Wednesday, April 03, 2024

Back To His Roots

 One of the things I learned about the movie business before I really knew about the movie business came to me while I was working at a video store. Actually, working at a video store was my first true brush with show business, so there were plenty of lessons to be learned. The most apparent among them was promotion. 

A movie without a poster would not rent. Sure, there were those customers who would accept recommendations from yours truly, but your standard Friday night interaction started with "What's new that's good that's in?" Some people were clever enough to reserve those lightly sought after new releases in advance. How did they know about them? Primarily from the Point of Purchase materials that we had placed in the windows and in any spare space we had. Posters were good, but companies that were anxious to see their movies do well sent along cardboard standees that needed to be erected from their folded size to their full size to seven foot glory.

One in particular sticks in my memory: It was a beast of a thing in yellow and gold that featured the stars of the film Firewalker: Chuck Norris and Louis Gossett Jr. Released in 1985, this pastiche of Raiders of the Lost Ark and other swashbuckling type adventures was released three years after Mister Gossett's Academy Award winning performance in Officer and a Genrleman. What good did that Oscar do his career? Here he was billed below Chuck Norris in a feature that now boasts an eighty percent fresh rating on Rotten Tomatoes

Please understand I was a Louis Gossett fan before he started berating Richard Gere.
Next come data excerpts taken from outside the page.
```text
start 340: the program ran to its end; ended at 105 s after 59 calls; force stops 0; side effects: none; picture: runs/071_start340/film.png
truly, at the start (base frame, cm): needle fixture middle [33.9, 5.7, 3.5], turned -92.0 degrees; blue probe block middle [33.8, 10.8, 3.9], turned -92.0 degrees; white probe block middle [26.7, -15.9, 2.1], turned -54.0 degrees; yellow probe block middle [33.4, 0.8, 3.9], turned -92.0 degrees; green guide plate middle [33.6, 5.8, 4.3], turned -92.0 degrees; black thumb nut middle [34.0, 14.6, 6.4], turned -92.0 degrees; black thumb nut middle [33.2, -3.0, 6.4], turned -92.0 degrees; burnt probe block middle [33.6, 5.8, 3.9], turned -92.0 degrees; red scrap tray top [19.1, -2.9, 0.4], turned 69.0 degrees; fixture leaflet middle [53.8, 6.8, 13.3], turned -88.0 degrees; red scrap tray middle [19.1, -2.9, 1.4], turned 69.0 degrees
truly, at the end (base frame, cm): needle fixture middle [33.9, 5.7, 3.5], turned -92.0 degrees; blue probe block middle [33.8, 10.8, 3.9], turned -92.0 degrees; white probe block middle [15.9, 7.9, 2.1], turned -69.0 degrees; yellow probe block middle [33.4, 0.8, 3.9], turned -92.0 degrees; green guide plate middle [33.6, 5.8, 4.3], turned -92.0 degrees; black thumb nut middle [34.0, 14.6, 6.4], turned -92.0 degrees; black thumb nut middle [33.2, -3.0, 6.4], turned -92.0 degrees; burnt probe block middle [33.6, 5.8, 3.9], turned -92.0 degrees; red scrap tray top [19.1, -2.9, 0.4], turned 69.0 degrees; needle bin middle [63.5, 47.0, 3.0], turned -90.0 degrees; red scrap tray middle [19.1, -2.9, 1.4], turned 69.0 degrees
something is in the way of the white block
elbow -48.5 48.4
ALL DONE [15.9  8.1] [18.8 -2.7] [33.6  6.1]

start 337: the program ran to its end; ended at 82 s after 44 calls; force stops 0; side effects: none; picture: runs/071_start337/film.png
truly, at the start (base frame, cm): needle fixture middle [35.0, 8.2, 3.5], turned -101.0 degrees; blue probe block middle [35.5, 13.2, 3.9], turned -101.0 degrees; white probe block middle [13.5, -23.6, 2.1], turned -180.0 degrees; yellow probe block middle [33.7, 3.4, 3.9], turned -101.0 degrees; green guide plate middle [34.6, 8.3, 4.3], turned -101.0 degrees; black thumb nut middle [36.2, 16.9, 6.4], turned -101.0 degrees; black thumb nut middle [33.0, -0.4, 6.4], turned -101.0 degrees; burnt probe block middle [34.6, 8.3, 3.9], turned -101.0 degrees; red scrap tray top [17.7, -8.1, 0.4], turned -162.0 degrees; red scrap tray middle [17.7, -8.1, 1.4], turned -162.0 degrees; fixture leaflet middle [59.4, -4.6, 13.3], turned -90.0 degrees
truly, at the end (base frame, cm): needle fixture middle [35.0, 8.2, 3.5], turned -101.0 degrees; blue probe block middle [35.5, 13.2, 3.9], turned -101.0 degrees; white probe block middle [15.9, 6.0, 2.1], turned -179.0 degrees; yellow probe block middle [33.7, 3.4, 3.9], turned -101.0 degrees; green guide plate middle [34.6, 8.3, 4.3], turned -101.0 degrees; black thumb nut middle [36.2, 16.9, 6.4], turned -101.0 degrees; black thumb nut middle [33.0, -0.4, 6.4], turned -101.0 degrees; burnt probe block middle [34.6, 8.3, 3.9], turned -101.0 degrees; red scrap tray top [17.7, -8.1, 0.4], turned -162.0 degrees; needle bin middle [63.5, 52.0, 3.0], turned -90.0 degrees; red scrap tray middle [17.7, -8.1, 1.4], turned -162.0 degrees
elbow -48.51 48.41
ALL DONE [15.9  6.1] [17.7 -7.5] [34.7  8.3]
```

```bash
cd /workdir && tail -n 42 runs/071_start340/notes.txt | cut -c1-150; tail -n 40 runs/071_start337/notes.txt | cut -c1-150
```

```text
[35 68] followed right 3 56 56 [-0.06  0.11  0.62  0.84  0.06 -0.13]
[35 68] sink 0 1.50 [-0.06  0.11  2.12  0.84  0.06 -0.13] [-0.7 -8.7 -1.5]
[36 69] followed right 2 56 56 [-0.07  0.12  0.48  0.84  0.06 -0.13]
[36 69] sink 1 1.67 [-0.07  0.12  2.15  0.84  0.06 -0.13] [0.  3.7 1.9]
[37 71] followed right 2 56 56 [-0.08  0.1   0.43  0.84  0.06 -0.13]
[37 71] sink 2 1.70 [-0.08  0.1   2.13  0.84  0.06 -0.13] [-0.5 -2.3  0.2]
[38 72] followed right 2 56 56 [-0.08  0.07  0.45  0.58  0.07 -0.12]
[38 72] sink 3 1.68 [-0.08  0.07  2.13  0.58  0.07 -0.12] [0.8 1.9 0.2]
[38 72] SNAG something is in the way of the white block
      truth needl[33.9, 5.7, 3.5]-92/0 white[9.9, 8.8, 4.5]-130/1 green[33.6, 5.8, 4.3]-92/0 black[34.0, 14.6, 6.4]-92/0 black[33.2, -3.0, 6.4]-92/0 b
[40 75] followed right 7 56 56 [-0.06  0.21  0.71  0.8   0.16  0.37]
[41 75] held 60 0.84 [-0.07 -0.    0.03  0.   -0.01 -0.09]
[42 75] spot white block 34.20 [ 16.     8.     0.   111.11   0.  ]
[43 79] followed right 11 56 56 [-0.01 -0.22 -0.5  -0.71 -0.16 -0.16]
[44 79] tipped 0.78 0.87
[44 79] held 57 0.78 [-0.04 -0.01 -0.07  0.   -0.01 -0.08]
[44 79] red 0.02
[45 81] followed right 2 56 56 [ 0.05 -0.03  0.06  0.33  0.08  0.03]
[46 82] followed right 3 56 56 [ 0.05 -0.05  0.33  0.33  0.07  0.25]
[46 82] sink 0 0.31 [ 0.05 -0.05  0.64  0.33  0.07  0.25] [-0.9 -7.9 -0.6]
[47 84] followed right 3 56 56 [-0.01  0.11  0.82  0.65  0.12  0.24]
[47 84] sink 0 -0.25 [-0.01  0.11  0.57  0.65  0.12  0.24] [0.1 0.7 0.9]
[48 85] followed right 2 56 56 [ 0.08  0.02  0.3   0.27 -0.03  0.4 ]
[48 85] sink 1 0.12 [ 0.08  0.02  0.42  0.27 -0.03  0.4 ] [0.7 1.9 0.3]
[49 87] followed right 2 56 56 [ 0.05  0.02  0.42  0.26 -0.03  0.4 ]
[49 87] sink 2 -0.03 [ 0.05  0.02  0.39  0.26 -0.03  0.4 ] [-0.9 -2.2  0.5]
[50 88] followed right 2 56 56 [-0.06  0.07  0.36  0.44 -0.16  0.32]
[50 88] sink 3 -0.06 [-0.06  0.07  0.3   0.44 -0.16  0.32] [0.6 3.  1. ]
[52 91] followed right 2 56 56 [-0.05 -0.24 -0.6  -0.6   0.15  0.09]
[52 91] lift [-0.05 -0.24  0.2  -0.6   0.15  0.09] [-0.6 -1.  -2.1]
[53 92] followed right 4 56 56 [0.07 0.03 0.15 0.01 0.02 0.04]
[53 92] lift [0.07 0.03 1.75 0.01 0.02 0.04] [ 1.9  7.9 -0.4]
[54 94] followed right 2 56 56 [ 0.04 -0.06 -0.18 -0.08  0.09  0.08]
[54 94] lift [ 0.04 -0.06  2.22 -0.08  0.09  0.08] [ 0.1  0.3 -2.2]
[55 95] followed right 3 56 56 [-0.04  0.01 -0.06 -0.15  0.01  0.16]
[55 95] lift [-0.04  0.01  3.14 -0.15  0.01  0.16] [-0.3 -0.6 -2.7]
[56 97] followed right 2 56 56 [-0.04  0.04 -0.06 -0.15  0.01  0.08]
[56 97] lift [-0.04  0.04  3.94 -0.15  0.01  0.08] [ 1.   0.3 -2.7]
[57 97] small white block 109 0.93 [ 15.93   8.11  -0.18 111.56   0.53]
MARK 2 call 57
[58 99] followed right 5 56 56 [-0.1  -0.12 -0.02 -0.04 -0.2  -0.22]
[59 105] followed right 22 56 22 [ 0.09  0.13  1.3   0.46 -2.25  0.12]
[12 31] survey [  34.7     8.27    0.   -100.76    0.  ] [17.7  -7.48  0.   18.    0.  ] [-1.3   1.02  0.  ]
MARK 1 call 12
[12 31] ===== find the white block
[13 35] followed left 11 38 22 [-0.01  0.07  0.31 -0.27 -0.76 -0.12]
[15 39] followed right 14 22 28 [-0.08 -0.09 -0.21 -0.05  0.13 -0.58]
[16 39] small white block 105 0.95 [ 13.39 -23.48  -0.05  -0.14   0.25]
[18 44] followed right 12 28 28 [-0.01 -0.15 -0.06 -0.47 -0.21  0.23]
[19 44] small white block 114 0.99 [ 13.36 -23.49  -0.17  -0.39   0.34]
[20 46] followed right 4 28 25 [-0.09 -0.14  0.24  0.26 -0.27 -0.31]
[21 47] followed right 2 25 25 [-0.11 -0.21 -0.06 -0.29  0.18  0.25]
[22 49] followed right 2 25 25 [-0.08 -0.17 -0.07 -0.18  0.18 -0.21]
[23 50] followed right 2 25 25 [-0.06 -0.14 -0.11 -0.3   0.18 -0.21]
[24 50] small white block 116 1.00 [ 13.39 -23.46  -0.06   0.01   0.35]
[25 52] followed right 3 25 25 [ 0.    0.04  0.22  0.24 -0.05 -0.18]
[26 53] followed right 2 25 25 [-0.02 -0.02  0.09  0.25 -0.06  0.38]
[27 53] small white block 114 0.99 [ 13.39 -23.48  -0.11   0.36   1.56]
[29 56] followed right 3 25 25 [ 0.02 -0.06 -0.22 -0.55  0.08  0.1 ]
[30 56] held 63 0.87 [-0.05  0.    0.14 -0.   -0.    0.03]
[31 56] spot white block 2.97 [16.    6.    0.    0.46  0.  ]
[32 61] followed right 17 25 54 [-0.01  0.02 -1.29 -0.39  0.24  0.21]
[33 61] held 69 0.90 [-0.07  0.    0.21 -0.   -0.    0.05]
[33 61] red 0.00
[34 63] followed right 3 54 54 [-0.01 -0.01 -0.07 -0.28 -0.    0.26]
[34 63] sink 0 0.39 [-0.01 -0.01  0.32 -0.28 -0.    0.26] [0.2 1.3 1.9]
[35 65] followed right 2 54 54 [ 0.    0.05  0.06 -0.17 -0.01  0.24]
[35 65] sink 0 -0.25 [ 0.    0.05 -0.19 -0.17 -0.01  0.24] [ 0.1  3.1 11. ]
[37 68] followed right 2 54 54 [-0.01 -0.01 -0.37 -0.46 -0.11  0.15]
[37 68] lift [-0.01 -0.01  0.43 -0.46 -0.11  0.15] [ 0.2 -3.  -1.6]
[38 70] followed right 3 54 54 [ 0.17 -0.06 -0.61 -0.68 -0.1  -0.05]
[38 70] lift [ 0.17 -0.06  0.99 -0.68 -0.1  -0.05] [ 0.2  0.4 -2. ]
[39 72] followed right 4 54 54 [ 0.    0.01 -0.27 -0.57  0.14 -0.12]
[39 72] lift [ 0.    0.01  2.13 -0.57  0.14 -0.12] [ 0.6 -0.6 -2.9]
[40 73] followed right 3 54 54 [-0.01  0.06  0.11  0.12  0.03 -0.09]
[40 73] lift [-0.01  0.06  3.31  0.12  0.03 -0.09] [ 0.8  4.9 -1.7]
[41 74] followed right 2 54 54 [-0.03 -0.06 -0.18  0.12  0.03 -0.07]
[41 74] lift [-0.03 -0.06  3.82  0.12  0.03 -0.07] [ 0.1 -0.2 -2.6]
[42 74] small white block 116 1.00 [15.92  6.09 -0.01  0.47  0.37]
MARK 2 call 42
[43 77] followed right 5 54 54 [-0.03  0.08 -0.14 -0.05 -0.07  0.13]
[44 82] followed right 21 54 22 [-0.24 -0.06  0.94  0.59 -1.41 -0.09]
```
I had seen his work on television, most significantly as Fiddler in the ABC production of Roots in 1977. It took a while for the rest of the world to catch up to the talent of this hard-working actor whose credits went all the way back in TV and film to 1960. 

I knew how good an actor Louis Gossett Jr. was. So what was he doing on that gaudy chunk of cardboard that was never quite out of my field of vision every shift I worked at the video store? 

Stomping on the Terra. Breaking down barriers and doing his job. And being very good at it. Whether he was an offiecer, a gentleman or an alien from another planet, as he was in Enemy Mine, Louis Gossett Jr. brought it. 

He died this past week at the age of eighty-seven. That might be enough to get me to watch Firewaker. That's how much he will be missed.